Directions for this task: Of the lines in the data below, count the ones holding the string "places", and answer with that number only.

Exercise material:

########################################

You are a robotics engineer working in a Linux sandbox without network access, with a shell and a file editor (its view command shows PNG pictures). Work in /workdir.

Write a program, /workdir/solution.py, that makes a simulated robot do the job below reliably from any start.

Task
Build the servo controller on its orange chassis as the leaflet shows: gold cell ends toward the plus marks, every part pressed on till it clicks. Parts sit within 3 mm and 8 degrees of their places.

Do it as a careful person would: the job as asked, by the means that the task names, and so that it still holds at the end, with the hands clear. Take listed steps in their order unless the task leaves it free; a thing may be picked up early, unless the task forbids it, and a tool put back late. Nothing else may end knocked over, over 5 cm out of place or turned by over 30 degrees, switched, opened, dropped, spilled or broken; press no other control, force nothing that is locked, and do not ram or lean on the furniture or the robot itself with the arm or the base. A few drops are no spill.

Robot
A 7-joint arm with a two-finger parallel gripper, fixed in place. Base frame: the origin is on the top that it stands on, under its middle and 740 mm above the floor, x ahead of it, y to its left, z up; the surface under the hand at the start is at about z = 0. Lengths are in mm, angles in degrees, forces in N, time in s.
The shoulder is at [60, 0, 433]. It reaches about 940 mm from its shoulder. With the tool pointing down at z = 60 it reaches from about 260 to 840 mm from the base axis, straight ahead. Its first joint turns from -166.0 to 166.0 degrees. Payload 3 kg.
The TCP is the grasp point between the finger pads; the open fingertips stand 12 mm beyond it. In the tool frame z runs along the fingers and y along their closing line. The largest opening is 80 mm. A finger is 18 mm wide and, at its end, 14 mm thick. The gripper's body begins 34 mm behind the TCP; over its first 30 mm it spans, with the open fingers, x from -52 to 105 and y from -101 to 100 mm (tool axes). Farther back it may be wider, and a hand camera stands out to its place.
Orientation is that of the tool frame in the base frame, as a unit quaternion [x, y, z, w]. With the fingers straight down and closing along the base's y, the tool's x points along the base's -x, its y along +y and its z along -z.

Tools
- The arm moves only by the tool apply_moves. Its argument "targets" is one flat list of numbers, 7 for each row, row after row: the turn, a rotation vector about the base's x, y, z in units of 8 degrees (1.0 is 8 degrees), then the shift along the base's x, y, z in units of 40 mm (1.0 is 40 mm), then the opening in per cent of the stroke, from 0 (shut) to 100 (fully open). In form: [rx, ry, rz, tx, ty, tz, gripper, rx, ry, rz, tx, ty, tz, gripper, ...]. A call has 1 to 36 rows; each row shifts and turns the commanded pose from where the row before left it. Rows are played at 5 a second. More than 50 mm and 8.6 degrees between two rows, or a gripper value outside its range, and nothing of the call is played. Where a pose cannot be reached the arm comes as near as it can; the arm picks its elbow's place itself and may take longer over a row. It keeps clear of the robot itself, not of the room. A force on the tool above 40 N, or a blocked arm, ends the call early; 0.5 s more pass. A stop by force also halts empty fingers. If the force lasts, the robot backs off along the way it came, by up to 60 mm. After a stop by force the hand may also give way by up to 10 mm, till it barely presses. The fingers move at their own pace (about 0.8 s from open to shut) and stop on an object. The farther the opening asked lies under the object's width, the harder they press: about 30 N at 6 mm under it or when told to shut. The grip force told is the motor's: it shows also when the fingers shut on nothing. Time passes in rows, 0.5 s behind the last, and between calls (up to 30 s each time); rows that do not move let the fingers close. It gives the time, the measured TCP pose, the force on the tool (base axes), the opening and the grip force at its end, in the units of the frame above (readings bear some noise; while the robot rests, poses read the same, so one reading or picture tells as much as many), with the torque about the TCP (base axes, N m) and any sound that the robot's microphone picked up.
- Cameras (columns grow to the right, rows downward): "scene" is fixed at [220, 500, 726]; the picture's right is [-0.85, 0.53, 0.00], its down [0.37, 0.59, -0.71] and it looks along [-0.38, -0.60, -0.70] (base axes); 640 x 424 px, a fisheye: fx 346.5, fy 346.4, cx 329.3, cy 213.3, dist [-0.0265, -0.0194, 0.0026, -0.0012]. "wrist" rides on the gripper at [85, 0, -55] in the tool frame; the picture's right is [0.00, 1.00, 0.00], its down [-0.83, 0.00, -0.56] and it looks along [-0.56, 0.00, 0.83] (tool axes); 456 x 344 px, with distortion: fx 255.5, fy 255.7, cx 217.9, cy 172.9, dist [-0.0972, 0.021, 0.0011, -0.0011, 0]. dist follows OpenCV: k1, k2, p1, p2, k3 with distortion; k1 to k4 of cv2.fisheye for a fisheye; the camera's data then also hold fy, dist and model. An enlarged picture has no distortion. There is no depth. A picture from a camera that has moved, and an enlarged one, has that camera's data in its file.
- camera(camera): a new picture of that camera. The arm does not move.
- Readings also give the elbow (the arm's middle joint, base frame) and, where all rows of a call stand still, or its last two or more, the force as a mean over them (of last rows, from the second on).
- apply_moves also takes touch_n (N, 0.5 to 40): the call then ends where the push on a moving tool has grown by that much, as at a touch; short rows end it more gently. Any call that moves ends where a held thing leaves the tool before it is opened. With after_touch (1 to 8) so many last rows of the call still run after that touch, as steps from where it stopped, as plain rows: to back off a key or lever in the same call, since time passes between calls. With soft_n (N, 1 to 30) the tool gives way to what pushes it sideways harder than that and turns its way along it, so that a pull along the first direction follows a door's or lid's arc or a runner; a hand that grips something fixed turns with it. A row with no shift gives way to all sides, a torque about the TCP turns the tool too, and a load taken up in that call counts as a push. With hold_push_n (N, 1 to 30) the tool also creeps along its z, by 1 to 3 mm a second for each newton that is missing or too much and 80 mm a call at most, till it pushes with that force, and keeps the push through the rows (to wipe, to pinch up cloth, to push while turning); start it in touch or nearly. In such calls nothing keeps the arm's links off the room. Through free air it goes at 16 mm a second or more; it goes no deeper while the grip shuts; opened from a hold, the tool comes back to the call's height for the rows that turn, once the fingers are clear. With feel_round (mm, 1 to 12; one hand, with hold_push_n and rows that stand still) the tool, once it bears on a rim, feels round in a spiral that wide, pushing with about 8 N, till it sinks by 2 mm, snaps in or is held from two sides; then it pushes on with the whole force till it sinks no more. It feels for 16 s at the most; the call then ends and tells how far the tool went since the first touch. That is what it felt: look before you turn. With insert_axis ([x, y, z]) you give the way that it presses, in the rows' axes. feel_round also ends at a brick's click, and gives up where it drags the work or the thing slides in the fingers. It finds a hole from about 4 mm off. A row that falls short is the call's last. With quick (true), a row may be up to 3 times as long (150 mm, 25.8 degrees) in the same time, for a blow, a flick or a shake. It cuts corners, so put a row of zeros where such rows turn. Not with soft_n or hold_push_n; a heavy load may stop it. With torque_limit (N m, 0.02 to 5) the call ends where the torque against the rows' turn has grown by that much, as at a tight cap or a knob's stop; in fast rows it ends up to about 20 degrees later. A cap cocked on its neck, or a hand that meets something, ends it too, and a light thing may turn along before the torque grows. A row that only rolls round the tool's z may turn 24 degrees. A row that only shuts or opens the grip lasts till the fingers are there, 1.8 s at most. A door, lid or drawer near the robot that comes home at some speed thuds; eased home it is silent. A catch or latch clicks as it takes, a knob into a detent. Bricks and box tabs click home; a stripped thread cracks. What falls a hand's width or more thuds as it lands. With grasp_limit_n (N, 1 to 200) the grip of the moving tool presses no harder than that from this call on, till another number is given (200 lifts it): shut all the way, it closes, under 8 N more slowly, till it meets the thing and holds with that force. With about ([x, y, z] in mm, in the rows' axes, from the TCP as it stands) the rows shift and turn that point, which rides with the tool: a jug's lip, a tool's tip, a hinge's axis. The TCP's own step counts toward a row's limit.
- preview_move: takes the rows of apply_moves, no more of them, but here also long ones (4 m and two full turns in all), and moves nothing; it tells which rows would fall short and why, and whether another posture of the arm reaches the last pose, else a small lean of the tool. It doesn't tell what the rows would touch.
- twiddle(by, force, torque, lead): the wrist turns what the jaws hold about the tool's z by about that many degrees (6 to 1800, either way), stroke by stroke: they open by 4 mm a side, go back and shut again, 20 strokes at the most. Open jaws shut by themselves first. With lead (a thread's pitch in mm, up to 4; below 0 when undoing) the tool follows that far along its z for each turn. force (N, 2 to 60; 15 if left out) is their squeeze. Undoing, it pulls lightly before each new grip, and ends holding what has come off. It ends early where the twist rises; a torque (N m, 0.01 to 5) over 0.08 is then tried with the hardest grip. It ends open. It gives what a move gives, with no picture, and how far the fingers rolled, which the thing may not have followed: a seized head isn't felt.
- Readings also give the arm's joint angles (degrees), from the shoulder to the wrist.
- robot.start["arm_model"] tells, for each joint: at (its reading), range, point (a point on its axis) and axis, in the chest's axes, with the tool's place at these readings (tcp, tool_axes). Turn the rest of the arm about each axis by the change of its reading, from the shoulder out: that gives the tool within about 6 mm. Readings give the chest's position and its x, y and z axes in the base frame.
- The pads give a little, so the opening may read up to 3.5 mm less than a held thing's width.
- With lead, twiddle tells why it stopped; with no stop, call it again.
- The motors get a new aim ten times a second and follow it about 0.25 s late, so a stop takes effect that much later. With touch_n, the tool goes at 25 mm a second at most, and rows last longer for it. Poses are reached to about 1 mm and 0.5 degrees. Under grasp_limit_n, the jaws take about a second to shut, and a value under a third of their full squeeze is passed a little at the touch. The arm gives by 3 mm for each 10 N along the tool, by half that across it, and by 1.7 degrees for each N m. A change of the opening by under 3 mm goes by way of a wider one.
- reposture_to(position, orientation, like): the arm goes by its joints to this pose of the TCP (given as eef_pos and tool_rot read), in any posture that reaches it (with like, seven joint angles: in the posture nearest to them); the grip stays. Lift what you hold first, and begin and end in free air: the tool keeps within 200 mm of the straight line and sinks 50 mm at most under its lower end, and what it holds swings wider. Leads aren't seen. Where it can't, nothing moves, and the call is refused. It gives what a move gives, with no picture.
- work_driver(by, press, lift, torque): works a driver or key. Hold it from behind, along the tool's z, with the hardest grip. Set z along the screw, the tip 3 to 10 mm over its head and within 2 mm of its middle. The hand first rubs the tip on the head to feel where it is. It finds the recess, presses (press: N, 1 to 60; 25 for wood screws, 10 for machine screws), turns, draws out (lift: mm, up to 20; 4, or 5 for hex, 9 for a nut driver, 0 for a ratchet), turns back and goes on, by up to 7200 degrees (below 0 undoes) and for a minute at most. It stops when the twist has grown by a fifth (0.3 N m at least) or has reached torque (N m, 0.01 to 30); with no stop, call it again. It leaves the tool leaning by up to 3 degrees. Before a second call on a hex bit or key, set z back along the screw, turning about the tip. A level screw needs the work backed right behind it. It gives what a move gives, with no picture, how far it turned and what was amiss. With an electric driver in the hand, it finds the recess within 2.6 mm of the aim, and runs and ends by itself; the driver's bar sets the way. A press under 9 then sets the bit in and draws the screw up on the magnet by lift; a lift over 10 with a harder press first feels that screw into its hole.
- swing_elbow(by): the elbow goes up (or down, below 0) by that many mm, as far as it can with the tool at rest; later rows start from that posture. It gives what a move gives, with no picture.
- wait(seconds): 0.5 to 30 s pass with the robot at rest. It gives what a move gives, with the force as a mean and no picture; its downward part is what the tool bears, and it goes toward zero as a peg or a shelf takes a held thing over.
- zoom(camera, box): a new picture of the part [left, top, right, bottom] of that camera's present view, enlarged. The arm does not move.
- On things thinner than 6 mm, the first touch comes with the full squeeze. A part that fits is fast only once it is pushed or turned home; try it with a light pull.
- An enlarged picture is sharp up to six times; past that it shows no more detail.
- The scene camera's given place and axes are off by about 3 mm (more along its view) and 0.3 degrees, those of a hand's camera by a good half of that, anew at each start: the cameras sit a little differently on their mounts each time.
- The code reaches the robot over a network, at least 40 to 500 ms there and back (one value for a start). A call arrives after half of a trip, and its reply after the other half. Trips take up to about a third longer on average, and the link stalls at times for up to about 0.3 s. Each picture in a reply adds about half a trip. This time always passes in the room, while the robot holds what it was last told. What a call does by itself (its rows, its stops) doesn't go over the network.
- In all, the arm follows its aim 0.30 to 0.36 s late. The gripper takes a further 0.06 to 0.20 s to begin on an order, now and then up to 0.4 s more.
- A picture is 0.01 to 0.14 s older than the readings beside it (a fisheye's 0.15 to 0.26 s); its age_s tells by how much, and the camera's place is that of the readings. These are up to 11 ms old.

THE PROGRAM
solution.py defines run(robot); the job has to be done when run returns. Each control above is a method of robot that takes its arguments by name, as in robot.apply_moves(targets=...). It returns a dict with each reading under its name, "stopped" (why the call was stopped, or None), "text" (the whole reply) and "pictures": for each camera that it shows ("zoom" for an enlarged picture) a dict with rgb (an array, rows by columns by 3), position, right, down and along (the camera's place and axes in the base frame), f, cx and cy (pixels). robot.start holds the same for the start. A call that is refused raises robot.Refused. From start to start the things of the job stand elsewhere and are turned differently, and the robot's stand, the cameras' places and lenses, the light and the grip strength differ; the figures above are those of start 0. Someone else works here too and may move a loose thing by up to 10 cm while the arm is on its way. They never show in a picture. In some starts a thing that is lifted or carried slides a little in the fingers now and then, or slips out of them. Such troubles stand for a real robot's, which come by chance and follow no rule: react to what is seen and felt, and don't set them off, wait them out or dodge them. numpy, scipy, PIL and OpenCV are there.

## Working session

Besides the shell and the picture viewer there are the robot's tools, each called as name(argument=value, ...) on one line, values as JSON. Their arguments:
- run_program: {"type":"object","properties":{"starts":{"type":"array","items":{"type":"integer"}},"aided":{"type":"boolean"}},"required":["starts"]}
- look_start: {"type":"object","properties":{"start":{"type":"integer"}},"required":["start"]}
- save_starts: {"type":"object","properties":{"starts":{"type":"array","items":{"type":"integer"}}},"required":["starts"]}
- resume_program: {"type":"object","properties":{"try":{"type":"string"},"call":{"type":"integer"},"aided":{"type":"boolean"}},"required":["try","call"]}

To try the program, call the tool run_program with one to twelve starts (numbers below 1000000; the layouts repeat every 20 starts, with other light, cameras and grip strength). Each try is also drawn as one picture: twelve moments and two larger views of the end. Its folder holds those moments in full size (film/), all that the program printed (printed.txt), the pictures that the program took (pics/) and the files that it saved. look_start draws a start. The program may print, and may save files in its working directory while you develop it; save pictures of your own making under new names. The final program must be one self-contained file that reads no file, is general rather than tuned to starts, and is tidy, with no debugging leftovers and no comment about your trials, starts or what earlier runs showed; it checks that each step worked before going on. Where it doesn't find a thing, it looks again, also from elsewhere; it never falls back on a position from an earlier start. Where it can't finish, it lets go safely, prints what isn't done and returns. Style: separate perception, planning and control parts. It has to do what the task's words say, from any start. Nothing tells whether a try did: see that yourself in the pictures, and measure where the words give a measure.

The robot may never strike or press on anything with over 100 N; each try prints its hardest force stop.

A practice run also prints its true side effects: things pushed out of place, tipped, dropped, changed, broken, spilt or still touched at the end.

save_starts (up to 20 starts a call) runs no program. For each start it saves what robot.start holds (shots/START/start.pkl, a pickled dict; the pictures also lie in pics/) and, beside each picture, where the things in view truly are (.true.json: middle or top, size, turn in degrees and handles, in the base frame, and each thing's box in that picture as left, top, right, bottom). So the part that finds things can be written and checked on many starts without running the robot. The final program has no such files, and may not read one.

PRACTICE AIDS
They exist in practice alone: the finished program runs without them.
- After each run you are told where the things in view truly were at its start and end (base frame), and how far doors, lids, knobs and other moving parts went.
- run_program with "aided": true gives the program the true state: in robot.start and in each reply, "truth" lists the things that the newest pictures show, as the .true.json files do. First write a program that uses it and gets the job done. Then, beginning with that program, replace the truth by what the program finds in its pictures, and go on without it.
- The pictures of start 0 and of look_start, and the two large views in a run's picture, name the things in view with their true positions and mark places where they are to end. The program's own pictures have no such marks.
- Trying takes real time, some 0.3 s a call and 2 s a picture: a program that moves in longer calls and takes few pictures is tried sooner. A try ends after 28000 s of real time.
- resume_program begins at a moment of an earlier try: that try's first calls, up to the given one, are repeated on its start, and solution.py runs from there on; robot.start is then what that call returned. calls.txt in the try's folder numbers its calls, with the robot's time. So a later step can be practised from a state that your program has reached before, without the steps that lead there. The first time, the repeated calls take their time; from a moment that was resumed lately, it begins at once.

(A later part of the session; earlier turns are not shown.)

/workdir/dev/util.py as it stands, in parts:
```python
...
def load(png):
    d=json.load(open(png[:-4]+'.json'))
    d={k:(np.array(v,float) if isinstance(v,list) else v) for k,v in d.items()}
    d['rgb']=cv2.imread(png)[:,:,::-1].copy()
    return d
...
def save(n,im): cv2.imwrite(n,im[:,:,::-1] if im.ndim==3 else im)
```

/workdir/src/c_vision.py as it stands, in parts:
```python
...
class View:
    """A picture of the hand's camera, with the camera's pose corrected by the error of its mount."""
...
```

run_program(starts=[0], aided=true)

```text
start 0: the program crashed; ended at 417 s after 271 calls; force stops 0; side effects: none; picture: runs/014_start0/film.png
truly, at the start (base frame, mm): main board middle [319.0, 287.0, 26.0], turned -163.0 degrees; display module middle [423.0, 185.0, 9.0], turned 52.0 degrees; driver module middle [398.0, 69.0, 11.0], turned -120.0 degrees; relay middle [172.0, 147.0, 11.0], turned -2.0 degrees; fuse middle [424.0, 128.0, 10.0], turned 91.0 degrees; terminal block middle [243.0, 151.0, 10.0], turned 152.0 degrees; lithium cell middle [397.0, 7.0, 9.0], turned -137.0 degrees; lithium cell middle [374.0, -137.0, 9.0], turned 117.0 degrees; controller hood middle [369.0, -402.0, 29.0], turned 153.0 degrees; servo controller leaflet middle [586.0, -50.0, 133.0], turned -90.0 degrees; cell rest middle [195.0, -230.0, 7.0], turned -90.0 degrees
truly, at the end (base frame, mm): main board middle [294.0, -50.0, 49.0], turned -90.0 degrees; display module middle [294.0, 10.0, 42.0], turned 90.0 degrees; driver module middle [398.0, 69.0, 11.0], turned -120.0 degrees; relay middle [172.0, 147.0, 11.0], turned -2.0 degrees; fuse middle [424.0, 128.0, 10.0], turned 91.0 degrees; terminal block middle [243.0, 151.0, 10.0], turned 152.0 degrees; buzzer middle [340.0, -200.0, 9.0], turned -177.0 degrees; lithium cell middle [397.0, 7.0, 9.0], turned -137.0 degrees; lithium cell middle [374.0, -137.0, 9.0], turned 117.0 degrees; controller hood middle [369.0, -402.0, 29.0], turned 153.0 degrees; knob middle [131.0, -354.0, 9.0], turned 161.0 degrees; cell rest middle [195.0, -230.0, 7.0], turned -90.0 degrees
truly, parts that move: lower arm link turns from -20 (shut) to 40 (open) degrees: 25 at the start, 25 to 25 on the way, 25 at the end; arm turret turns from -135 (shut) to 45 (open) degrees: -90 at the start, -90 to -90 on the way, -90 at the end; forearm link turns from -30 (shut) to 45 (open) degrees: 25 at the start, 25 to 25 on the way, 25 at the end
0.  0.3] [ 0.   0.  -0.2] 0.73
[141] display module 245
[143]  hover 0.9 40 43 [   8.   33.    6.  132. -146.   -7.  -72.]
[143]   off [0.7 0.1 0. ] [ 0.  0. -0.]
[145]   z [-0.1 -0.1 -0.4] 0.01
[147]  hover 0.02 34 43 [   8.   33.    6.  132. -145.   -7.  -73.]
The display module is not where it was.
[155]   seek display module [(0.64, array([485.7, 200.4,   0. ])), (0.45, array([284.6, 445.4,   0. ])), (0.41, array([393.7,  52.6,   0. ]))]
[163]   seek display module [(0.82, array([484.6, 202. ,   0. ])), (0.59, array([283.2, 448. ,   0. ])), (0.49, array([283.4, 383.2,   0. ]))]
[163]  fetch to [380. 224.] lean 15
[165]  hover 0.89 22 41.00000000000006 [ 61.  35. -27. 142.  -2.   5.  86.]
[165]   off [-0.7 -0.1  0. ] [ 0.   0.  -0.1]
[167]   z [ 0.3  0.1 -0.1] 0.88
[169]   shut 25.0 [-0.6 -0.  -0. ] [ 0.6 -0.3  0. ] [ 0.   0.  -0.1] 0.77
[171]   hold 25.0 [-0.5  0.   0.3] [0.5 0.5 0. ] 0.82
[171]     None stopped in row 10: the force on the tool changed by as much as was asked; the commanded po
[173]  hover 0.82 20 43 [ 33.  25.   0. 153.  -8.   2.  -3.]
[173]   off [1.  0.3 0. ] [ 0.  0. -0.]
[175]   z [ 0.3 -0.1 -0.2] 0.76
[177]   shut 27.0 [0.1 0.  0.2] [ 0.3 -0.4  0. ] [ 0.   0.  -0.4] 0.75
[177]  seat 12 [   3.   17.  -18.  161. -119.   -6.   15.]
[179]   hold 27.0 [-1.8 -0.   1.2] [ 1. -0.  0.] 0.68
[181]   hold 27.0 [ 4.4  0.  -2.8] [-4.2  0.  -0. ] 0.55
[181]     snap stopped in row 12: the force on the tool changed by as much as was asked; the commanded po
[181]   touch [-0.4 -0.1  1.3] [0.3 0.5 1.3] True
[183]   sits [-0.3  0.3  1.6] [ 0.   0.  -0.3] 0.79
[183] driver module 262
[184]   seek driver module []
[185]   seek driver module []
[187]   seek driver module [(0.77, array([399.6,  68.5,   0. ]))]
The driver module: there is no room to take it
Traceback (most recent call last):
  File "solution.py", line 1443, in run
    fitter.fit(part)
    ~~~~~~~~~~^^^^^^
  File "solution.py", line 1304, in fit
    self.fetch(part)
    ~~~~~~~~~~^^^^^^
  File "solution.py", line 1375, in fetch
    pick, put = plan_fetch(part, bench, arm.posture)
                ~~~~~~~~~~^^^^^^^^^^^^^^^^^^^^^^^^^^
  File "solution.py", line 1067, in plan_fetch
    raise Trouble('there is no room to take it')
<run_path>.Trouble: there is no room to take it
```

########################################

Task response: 3